Supply chain management (SCM) is the management of the flow of goods and services and includes all processes that transform raw materials into final products. It involves the active streamlining of a business's supply-side activities to maximize customer value and gain a competitive advantage in the marketplace.
Published: May 04, 2022
What is Supply Chain Management (SCM)?

What is SCM?

At its most basic level, supply chain management (SCM) refers to the management of goods, materials and financial processes associated with a product or service, from the procurement of raw materials to the delivery of the final product.

Although many people think of supply chain as the same as logistics, logistics is really just one part of supply chain. Today's digital SCM systems include material handling and software for all parties involved in product or service creation, order fulfillment, and information tracking, such as suppliers, manufacturers, wholesalers, transportation and logistics providers, and retailers.

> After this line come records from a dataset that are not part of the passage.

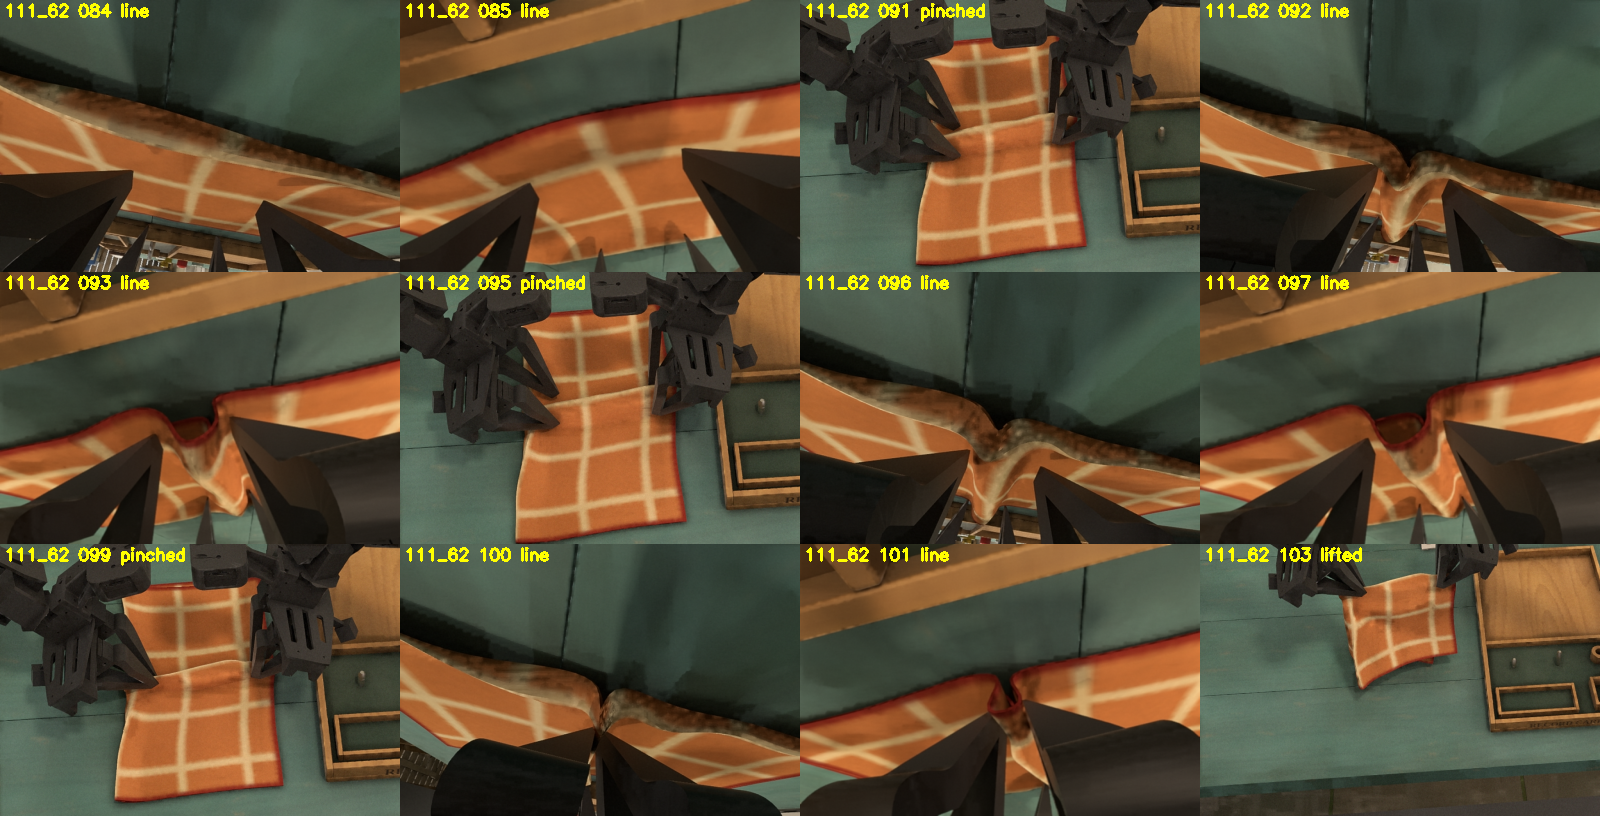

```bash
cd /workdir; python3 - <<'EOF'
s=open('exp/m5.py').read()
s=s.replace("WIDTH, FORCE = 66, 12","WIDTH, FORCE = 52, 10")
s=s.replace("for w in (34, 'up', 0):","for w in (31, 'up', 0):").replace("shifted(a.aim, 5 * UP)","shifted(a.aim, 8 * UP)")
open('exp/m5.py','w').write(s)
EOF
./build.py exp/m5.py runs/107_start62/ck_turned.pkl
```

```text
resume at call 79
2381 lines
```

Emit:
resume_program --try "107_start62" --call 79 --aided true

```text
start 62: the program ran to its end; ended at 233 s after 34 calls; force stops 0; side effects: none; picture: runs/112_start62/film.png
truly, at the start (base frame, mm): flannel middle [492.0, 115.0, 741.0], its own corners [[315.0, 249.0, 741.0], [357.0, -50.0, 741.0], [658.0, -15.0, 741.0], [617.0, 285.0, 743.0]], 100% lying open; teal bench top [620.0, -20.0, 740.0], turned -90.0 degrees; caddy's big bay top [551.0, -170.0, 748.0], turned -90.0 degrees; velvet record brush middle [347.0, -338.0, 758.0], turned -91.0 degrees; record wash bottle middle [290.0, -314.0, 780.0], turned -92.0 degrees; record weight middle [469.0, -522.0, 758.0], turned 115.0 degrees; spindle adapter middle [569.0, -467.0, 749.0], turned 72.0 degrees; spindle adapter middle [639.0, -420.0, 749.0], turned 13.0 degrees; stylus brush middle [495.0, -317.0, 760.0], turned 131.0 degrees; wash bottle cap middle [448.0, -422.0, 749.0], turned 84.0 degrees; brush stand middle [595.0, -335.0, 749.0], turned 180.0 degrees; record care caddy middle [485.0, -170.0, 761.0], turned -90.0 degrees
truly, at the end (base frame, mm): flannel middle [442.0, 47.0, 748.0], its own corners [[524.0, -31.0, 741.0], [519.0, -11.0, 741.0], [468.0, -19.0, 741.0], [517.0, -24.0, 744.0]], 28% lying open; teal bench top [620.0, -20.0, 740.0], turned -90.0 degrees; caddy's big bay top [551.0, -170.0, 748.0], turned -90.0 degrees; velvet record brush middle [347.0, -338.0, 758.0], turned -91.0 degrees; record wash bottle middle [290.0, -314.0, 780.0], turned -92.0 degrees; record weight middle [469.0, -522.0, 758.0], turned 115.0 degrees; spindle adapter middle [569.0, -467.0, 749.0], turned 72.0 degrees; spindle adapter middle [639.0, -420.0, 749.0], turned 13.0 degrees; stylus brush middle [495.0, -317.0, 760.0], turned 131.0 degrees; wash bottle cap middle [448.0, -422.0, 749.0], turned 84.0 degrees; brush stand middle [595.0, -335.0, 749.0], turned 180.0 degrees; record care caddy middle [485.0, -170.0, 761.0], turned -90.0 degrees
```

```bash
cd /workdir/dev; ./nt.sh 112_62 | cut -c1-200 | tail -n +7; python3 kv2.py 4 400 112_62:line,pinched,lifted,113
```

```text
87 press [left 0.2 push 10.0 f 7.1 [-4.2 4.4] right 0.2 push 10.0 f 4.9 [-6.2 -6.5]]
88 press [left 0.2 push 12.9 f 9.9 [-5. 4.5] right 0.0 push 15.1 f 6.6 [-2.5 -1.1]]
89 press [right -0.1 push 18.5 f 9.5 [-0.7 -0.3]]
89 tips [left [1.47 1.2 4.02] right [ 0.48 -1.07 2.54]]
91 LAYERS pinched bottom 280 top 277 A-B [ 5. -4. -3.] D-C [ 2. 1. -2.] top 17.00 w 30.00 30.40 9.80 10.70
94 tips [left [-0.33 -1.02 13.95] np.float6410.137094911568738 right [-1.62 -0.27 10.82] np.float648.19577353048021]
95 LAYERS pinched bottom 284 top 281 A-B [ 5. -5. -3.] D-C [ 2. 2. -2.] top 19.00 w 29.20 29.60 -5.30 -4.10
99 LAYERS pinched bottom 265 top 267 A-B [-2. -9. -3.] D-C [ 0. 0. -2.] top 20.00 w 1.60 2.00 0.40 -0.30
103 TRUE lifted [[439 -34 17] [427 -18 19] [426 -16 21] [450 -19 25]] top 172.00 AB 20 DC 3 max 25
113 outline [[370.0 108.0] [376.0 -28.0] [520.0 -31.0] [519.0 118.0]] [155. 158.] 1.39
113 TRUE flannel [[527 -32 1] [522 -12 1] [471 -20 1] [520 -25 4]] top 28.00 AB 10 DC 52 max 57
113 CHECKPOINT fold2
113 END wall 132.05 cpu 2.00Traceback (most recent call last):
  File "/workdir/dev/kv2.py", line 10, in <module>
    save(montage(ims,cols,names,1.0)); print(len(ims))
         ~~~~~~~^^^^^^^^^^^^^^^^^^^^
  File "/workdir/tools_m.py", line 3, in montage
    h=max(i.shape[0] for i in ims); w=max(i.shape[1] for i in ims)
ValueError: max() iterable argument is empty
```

Supply chain activities involve procurement, product lifecycle management, supply chain planning (including inventory planning and maintenance of corporate assets and production lines), logistics (including transportation and fleet management), and order management. SCM can also be extended to activities involving global trade, such as the management of global suppliers and multinational production processes.

5 Parts of SCM
In SCM, the supply chain manager coordinates the logistics of all aspects of the supply chain which consists of five parts:
The plan or strategy
The source (of raw materials or services)
Manufacturing (focused on productivity and efficiency)
Delivery and logistics
The return system (for defective or unwanted products)
The supply chain manager tries to minimize shortages and keep costs down.

SCM History

Supply chains have existed since ancient times, starting with the creation and sale of the first products or services. With the advent of industrialization, SCM has become more complex, enabling companies to produce and deliver goods and services more efficiently. Over time, rapid changes (such as the invention of computers) have brought more complexity to the SCM system. However, for a long time, SCM was still essentially a linear, siloed function managed by supply chain experts.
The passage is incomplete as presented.